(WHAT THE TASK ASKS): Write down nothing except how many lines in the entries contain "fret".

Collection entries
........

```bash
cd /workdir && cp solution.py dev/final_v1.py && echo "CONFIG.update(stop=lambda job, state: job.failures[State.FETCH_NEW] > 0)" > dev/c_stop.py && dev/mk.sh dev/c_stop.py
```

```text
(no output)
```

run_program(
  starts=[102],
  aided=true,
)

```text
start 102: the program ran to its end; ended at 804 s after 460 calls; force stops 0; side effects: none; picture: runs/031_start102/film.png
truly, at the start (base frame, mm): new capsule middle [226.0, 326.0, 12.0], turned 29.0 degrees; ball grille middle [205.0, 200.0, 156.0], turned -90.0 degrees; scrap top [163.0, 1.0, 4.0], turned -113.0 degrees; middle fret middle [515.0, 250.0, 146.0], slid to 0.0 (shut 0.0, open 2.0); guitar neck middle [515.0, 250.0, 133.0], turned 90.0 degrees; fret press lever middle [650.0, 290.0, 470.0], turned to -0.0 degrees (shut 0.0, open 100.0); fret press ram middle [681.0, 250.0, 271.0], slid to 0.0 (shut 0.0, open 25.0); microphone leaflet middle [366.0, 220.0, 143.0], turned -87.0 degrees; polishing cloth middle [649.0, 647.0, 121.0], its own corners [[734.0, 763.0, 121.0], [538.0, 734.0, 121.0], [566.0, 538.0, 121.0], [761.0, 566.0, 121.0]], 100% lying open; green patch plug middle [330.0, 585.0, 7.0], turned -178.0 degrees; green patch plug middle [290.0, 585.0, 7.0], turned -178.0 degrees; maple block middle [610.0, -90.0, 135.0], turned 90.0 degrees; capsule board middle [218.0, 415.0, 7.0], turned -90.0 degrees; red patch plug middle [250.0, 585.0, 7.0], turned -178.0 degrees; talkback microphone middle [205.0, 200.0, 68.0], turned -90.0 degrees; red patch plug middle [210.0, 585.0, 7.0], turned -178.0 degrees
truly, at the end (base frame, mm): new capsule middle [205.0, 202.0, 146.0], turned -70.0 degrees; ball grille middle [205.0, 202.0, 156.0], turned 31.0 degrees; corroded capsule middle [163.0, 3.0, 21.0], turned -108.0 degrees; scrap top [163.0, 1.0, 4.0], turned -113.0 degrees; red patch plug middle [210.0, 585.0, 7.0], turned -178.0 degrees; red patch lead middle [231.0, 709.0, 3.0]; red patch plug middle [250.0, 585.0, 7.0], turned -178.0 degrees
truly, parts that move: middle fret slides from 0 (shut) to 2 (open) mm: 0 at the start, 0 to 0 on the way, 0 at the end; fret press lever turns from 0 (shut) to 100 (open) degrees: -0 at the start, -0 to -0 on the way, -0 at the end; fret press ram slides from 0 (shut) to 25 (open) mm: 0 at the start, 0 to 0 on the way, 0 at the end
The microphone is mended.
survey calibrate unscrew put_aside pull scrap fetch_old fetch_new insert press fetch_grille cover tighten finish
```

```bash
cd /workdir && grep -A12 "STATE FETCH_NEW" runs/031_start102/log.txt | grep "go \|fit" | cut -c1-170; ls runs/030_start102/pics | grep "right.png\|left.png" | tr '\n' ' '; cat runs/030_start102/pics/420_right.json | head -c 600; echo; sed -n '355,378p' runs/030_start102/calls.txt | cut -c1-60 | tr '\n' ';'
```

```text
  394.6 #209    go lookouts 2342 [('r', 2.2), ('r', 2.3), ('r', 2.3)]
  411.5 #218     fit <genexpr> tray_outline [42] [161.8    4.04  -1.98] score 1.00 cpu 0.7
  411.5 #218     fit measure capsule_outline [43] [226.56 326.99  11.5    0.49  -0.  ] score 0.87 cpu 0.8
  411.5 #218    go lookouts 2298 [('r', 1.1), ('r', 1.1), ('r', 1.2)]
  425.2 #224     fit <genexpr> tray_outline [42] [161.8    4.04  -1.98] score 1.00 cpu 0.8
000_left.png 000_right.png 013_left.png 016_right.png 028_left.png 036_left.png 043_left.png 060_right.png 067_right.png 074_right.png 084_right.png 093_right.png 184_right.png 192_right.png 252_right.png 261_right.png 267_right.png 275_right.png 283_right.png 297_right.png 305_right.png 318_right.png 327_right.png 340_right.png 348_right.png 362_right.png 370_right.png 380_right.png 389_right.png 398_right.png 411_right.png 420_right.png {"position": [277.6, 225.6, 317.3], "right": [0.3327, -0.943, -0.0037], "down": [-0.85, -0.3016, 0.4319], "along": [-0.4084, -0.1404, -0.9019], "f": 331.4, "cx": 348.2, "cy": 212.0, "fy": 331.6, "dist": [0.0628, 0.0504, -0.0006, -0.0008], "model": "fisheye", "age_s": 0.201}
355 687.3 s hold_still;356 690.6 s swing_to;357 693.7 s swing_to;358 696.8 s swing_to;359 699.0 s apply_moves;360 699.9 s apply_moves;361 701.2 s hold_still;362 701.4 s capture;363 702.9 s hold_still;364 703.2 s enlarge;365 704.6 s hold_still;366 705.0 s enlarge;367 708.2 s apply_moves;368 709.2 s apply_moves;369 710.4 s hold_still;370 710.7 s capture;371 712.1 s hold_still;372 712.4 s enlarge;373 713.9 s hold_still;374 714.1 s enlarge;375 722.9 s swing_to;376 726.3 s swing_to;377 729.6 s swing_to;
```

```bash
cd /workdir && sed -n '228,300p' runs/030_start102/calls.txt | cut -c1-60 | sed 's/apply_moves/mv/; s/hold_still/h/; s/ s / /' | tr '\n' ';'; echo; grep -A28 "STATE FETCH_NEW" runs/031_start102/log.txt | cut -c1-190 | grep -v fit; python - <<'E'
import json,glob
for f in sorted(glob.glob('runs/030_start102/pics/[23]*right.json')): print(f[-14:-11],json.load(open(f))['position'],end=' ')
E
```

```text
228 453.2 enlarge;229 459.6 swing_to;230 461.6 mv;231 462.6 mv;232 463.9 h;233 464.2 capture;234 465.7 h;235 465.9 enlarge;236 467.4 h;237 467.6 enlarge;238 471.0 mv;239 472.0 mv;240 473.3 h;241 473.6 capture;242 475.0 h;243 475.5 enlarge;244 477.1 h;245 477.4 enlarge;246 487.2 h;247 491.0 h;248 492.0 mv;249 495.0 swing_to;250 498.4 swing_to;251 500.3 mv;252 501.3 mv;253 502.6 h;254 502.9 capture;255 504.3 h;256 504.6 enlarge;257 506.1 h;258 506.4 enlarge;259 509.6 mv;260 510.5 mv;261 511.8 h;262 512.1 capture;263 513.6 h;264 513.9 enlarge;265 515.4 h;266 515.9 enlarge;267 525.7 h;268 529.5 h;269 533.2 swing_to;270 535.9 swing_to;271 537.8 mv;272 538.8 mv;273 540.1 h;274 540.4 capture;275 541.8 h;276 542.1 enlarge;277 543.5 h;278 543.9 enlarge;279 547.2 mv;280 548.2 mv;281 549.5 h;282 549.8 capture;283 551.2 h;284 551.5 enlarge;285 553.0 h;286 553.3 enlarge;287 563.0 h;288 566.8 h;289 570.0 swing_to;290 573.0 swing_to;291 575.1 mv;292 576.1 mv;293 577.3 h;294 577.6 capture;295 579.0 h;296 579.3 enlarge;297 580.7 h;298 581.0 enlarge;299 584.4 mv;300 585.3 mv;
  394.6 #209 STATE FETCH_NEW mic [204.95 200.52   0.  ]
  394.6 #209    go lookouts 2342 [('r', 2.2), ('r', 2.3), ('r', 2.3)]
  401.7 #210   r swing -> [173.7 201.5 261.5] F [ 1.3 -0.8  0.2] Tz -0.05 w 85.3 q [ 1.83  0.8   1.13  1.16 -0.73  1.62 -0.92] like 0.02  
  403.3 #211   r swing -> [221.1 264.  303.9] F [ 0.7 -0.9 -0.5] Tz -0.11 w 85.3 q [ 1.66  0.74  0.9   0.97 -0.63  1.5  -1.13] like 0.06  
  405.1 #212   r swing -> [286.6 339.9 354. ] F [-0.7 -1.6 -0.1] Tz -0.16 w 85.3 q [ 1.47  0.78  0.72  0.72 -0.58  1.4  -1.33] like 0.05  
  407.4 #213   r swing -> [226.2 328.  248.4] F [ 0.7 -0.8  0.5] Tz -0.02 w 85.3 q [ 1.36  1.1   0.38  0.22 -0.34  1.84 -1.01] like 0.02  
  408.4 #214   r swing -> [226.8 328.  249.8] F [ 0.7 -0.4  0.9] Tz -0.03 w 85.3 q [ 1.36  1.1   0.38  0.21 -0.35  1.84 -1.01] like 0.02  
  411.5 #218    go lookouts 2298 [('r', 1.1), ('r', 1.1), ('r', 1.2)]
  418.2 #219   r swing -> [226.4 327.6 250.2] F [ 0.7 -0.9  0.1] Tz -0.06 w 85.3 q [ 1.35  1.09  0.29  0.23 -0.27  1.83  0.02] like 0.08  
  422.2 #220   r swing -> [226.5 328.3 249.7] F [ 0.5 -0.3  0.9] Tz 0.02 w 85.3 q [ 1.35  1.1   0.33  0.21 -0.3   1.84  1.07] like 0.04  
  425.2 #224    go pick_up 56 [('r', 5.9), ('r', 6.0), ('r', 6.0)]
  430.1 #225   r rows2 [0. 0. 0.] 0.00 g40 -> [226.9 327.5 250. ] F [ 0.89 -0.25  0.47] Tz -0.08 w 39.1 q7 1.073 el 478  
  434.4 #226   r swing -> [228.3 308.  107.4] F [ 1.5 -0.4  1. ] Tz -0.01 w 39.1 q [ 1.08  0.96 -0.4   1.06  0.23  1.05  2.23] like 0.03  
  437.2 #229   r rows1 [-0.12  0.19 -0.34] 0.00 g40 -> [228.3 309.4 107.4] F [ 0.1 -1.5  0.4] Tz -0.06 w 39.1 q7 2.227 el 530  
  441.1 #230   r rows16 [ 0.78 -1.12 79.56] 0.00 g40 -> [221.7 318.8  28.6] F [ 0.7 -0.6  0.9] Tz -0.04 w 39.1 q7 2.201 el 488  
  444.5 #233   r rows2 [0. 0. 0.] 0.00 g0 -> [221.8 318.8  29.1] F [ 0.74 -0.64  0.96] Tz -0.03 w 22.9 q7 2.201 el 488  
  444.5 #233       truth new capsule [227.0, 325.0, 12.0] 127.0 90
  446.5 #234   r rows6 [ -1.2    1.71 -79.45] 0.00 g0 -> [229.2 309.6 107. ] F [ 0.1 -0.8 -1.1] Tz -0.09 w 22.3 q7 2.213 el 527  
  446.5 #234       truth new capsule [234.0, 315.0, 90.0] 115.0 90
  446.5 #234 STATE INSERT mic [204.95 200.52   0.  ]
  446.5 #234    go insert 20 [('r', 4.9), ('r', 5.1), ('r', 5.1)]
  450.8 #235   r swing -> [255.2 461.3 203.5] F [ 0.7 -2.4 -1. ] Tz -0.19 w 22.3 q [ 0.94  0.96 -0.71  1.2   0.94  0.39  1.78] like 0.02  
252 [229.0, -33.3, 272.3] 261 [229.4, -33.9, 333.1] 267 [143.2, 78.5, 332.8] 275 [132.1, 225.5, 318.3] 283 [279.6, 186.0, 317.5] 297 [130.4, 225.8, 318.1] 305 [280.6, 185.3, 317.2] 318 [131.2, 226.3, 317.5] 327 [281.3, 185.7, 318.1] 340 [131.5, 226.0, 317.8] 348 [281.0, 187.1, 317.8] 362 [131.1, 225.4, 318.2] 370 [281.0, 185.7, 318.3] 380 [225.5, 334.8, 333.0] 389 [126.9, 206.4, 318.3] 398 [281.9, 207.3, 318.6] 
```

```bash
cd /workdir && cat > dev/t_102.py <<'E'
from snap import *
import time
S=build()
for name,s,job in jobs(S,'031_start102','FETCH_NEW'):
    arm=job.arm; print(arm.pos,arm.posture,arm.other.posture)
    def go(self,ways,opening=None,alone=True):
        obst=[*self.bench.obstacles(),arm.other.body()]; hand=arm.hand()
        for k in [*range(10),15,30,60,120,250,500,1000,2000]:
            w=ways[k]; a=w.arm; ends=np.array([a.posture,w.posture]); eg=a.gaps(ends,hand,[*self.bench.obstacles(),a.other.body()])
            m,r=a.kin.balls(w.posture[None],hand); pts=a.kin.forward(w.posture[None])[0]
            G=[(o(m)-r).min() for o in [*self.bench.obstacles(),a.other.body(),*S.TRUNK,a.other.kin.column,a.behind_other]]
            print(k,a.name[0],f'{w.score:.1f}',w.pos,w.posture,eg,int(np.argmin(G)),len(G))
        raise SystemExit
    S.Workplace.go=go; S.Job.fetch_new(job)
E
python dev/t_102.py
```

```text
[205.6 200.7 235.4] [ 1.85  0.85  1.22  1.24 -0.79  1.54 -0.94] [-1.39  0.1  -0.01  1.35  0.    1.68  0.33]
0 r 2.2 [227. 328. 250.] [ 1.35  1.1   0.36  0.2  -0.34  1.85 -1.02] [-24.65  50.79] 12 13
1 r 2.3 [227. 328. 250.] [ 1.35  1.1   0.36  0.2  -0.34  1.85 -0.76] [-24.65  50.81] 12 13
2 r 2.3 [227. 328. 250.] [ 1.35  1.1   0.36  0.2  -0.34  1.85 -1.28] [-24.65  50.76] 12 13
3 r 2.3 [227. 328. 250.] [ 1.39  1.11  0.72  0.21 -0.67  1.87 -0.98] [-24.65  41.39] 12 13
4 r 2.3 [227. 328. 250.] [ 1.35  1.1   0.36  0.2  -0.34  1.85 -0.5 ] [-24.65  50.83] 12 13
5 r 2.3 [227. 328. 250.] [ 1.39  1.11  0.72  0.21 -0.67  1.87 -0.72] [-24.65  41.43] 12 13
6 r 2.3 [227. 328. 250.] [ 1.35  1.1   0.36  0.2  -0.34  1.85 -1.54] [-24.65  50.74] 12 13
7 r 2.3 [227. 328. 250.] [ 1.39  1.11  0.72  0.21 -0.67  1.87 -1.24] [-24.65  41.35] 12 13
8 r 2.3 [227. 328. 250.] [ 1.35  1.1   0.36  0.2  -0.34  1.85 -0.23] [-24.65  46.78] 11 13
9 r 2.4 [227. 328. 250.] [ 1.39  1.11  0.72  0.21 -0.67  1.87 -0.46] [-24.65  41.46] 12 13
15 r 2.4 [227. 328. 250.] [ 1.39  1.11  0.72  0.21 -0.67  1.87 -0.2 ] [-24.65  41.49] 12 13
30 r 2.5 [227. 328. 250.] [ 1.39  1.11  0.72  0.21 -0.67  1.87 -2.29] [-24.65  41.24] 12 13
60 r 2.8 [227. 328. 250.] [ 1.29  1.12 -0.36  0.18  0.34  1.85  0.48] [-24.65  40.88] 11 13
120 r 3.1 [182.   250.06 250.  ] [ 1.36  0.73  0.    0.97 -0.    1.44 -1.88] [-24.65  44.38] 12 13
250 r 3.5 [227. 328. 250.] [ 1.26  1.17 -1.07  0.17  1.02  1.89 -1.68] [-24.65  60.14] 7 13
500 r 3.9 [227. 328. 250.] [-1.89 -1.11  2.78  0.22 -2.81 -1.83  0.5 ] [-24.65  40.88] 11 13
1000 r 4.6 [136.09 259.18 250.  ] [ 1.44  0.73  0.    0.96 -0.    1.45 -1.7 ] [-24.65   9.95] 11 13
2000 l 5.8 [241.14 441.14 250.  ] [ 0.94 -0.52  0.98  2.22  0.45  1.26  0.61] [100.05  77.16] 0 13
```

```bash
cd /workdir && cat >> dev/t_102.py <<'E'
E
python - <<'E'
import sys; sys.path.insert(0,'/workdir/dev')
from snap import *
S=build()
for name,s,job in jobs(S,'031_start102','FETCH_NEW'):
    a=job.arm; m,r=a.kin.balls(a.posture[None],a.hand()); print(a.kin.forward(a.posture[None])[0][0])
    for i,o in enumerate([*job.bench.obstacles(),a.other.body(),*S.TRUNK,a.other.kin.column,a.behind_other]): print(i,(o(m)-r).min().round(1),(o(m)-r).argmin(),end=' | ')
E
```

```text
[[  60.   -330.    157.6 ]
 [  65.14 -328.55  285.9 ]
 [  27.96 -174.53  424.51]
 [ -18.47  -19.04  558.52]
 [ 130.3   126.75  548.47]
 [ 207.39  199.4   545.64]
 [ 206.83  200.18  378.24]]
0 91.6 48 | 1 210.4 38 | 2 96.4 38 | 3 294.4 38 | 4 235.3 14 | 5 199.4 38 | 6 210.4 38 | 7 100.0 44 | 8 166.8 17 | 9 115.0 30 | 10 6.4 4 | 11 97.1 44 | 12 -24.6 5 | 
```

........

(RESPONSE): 2